If the Employee signs a Post-Termination Agreement, and thereafter complies with the Employee’s obligations under such Post-Termination Agreement, including the obligation to refrain from engaging in any Restricted Activities (as defined below) for the shorter of the remaining vesting period of the unvested Restricted Mutual Fund Shares or the restricted period identified in the Post-Termination Agreement (which may extend beyond the Applicable Post-Employment Restricted Period (as defined below) and be up to two years following the date of termination), and the Employee signs and does not rescind the general release as described above, then the unvested Restricted Mutual Fund Shares shall not cease to vest and shall not be cancelled but rather, as set forth in the Post-Termination Agreement, shall continue to vest in the numbers and on the dates specified in the Vesting Schedule at the beginning of this Agreement for so long as the Employee continuously refrains from engaging in all Restricted Activities for the shorter of the remaining vesting period of the unvested Restricted Mutual Fund Shares or the restricted period identified in the Post-Termination Agreement.
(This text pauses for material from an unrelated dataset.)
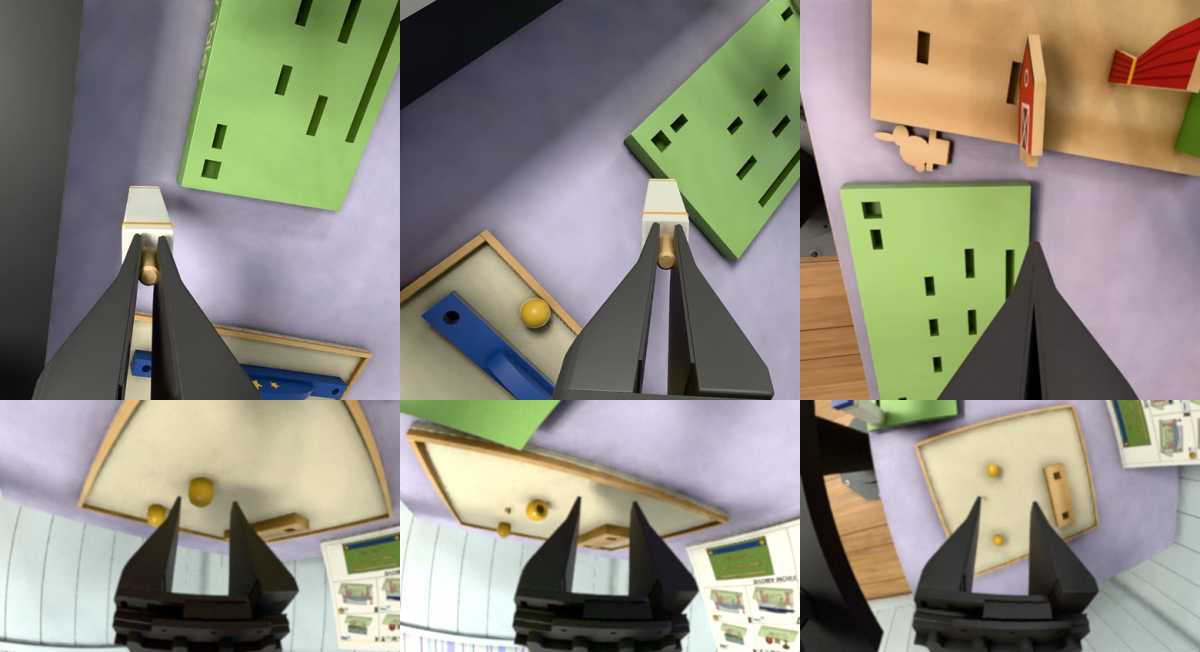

(g)    Notwithstanding any other provisions of this Agreement to the contrary, the Company may, in its sole discretion, declare at any time that the Restricted Mutual Fund Shares, or any portion thereof, shall vest immediately or, to the extent they otherwise would be cancelled, shall vest in the numbers and on such dates as are determined by the Company to be in the interests of the Company as determined by the Company in its sole discretion.

3.    Effect of Vesting. Upon the vesting of any Restricted Mutual Fund Shares, such vested Restricted Mutual Fund Shares will no longer be subject to cancellation; provided, however, that such vested Shares shall remain subject to potential recovery by the Company pursuant to Section 6 of this Agreement.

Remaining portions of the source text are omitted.